Kyle: I quite enjoyed the Hena Khan/Emanuela Lupacchino Wonder Girl story: “Digging Up Demons”, which leaned hard into the cave diving, explorer parentage of Cassandra Sandsmark. Cassandra’s character has been treated pretty poorly since the New 52 relaunch, so this story acts as a nice about-face…a bit of a Rebirth if you will! As for the Randolph and Bagenda’s contributions, I think they’re most welcome, though the stories they’re attached didn’t do a whole lot for me. I’m happy to see Bagenda back on Kyle Rayner and Michael Moreci’s script is awfully sweet to say the least, but it falls a bit victim to what a lot of the stories here end up having to battle with, which is just not having enough space to dig into their stories. I’d love to see Moreci get a little more breathing room to really explore Kyle and Carol’s relationship, but as it stands, this introductory salvo ended on a strange note for me. I could see this spinning out further into a compelling relationship drama, so on that end I guess it did enough of the trick it needed to do, though.
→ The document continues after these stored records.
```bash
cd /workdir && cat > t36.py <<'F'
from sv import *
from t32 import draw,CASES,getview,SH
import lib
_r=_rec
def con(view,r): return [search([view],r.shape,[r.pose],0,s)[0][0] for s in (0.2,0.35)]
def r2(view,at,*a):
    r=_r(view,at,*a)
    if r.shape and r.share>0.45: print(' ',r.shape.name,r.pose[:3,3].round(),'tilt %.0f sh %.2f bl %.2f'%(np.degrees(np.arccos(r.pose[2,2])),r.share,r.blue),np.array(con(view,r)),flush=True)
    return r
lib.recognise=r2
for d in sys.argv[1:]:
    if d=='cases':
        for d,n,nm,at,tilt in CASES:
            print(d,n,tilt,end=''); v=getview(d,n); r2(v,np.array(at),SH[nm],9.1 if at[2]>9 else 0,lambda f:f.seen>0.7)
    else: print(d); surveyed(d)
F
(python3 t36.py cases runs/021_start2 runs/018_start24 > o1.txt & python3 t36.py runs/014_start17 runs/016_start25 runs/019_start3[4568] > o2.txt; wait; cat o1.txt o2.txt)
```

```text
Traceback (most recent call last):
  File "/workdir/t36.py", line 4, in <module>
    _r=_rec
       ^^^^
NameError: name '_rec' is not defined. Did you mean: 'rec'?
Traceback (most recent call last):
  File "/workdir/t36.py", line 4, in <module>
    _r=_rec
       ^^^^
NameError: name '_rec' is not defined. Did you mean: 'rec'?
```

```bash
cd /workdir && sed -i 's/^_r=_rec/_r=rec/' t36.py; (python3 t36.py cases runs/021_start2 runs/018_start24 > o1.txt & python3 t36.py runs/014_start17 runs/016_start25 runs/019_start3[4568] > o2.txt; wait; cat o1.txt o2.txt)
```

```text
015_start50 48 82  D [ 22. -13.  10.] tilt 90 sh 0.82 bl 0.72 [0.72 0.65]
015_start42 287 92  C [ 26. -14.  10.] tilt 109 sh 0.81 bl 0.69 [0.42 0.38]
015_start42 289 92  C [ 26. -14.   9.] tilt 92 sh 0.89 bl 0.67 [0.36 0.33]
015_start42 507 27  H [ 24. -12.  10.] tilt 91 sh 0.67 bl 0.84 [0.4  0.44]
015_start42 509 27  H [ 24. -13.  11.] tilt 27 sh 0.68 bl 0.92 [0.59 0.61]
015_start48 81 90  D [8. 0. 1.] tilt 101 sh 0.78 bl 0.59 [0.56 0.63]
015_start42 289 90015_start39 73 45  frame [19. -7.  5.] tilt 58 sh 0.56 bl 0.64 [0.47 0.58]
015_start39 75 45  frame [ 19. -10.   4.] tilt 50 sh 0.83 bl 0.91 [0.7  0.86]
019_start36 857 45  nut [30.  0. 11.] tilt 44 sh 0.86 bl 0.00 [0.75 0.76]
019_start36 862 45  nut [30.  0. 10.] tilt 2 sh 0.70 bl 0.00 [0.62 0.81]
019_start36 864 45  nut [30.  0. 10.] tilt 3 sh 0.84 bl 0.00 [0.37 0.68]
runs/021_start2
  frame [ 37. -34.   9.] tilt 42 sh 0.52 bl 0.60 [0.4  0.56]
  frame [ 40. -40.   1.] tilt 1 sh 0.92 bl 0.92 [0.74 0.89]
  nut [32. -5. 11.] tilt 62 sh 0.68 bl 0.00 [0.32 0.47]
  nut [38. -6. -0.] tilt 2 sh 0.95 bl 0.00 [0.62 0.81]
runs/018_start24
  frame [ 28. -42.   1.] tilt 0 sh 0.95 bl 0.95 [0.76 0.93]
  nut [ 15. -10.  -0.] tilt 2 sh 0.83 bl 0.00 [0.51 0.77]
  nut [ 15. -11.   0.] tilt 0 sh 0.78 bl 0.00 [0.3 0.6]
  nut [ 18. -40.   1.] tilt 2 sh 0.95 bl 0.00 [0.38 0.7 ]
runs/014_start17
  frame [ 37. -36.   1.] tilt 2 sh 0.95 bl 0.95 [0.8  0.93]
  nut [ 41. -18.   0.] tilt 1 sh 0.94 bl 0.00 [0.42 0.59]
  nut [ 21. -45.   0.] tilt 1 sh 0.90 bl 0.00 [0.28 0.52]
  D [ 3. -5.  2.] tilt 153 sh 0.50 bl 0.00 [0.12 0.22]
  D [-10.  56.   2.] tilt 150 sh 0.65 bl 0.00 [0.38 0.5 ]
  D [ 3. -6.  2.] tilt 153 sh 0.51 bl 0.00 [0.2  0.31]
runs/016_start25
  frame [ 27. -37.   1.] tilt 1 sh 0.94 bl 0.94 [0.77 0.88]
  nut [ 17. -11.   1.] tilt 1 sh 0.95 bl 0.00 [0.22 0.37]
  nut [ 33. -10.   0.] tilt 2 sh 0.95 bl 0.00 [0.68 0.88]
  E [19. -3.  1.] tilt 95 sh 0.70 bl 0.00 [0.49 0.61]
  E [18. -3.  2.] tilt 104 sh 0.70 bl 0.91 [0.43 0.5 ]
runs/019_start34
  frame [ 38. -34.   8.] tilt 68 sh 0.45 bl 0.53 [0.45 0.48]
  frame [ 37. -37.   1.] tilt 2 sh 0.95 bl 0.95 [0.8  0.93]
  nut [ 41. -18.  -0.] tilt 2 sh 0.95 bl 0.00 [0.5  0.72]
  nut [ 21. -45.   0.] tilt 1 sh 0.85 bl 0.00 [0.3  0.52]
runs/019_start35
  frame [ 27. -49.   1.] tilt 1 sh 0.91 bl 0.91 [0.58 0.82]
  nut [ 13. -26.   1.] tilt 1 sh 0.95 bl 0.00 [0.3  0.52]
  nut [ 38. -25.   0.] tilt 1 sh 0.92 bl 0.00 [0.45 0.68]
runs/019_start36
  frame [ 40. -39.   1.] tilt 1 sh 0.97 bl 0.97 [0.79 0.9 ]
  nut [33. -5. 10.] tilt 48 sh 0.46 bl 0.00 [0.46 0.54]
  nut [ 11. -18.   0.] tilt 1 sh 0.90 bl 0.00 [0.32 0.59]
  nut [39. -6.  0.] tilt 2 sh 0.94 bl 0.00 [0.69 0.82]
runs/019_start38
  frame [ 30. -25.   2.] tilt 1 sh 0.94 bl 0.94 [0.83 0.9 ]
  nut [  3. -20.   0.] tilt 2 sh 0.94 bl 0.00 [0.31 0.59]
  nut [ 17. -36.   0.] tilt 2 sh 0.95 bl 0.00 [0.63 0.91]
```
As for Randolph’s and Vita Ayala’s Wonder Woman story– their take on Diana was way too heavy on the sword and shield and sometimes brutish tendencies of the New 52 Wonder Woman for my taste. Also, this is a ridiculous nitpick, but I was really bothered by the fact that Diana refers to The Flash as Wally, even though it’s the Barry costume design and this is clearly an on-brand Rebirth take on Wonder Woman. I know I should just ignore those things in a book where continuity doesn’t particularly matter, but I guess my frustration with this element of the story provides some indication about how much trouble I was having with this story to begin with.
Anyhow, as with any book of this nature, it’s a mixed bag, and some of these new voices will grab you dependent upon what you’re specifically looking for in your DC adventuring. Given the price tag, I’d probably recommend a browse first, and if just enough catches your eye then going from there. What do you think, Alex?
Alex: I agree. $7.99 is no laughing matter, but you do get 74~ pages of content so there’s sure to be something that will catch your eye. This title might be of particular note if you consider yourself a forward thinking reader who wants to get a look at where DC editorial is heading or at the talents you’ll likely see representing the creative side of the industry as a whole in the years to come.